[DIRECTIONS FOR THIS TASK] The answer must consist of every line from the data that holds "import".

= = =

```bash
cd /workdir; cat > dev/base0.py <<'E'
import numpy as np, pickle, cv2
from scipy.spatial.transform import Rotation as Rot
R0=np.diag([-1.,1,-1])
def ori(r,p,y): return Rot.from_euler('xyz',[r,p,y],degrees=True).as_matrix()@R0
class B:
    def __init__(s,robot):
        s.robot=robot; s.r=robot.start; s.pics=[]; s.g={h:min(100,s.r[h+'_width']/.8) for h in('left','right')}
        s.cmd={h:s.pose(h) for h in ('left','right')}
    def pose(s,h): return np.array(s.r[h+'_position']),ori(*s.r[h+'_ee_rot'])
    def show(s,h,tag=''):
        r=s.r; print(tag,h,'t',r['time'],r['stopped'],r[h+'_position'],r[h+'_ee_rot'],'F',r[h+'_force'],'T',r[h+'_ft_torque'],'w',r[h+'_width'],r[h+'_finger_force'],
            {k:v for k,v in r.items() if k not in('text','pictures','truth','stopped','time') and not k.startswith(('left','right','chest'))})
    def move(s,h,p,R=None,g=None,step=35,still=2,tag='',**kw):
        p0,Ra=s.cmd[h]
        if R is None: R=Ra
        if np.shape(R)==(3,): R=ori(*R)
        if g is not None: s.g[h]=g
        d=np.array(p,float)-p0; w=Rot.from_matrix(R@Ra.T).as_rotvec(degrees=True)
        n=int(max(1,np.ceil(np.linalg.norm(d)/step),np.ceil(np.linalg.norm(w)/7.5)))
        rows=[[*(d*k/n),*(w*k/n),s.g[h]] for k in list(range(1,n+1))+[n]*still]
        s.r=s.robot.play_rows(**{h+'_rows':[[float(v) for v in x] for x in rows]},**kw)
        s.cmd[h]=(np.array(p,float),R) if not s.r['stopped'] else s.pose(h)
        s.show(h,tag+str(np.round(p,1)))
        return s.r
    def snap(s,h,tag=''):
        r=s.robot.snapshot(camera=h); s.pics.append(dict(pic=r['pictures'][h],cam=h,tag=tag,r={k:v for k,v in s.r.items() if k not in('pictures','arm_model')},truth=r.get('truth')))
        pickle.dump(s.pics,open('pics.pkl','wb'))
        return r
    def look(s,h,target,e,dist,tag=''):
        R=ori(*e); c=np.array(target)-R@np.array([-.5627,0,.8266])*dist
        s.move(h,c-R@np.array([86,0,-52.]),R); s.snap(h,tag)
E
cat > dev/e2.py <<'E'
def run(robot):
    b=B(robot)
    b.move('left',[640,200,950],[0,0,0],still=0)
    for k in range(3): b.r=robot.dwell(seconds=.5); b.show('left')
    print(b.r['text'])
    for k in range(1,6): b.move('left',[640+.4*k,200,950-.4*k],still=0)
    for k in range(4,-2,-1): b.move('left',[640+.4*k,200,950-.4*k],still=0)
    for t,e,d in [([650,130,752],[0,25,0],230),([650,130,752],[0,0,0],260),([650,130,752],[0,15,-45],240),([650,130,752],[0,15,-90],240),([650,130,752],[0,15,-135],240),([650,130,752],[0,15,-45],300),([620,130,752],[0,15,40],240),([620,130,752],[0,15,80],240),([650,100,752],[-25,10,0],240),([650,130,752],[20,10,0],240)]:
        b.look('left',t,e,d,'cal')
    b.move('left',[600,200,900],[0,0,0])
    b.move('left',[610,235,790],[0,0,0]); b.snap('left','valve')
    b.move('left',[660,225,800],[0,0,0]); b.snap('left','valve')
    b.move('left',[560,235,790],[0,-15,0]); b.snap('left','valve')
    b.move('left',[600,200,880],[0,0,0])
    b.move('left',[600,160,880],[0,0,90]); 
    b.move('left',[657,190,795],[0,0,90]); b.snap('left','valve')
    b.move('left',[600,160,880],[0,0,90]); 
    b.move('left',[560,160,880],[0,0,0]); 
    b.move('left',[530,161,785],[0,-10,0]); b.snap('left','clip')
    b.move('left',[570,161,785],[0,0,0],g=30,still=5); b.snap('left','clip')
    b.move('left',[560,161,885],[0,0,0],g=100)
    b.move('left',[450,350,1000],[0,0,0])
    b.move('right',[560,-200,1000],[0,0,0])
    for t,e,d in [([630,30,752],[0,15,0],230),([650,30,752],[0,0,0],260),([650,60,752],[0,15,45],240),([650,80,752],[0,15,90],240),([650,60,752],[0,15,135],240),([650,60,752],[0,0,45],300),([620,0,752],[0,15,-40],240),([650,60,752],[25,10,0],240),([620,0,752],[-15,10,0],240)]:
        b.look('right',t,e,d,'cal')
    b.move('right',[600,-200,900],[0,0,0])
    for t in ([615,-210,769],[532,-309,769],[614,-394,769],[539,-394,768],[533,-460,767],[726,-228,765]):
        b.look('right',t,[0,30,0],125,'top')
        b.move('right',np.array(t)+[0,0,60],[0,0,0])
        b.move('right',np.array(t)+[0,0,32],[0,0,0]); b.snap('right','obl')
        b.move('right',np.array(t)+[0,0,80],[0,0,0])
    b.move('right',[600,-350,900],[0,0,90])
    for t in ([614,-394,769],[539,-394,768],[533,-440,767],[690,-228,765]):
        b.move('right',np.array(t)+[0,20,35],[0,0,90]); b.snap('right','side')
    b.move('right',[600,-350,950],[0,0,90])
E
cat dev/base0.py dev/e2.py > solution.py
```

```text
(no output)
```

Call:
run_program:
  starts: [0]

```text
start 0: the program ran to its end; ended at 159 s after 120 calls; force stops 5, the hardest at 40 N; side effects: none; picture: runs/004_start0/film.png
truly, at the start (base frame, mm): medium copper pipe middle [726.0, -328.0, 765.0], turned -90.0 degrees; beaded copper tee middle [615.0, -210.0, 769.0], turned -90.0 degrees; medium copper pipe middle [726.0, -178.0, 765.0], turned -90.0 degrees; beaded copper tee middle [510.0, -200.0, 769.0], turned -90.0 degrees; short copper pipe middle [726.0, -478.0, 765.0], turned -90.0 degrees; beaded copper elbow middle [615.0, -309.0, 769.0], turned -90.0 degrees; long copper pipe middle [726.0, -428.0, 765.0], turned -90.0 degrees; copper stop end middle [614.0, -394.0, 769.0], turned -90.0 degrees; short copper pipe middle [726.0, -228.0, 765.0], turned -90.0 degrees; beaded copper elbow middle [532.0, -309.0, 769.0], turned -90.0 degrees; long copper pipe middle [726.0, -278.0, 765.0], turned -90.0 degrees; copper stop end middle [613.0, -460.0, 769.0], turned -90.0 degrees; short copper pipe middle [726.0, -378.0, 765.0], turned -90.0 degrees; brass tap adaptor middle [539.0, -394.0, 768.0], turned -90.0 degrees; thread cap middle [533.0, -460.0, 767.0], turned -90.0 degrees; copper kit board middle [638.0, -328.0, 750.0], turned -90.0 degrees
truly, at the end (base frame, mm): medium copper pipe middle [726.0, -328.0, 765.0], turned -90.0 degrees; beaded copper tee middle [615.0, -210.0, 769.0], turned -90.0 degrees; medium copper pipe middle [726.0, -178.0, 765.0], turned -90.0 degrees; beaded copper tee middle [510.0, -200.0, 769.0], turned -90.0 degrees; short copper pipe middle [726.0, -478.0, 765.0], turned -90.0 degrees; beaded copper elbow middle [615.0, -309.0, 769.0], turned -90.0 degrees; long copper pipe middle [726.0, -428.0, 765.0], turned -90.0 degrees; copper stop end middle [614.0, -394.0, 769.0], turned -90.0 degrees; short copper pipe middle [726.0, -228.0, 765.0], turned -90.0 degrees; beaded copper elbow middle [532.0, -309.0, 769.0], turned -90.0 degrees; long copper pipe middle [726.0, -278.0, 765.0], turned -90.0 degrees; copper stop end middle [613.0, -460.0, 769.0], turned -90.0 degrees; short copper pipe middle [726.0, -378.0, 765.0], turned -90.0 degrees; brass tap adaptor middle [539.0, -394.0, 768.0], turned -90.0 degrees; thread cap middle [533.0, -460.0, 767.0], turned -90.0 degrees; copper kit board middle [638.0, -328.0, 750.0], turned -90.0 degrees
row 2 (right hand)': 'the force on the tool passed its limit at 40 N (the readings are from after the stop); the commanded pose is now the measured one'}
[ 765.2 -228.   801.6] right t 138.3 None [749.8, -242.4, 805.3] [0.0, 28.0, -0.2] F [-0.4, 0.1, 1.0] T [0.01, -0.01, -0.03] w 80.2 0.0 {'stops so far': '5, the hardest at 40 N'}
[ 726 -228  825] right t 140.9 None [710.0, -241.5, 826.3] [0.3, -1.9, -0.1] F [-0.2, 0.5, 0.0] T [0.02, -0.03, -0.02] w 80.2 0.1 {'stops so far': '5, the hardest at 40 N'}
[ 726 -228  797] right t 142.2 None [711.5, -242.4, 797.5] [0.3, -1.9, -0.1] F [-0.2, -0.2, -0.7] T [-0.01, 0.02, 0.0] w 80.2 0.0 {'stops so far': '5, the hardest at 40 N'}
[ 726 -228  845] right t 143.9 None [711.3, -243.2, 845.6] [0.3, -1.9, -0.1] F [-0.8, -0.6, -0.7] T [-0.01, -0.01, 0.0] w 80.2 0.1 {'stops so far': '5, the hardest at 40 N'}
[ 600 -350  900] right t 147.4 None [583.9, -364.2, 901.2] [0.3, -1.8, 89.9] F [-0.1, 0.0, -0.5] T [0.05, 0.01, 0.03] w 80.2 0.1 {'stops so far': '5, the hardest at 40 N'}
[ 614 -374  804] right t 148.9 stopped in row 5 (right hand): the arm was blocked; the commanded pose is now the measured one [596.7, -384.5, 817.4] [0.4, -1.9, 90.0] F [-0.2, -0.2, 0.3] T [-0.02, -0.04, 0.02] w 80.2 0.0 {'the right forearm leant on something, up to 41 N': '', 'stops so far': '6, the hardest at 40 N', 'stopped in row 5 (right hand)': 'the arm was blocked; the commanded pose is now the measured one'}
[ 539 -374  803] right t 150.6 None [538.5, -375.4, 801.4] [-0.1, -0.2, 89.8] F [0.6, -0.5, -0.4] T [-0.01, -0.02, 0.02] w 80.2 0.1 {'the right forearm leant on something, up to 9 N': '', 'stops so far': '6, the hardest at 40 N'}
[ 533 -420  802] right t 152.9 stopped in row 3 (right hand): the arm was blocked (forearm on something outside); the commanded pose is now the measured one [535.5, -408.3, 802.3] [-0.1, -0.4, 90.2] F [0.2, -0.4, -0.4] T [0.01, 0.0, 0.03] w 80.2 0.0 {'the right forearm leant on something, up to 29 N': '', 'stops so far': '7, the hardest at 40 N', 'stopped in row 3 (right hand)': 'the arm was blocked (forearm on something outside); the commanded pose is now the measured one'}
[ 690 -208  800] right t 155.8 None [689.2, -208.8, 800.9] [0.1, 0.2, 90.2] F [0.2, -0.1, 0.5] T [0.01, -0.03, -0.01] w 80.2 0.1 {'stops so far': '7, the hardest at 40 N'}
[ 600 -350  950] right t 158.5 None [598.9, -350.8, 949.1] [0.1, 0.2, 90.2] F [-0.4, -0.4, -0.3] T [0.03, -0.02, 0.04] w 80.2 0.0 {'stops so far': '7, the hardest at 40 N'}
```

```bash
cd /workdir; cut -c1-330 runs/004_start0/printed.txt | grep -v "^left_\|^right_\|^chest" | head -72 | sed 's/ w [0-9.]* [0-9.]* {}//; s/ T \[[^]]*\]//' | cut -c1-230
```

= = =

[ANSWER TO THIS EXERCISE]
import numpy as np, pickle, cv2
from scipy.spatial.transform import Rotation as Rot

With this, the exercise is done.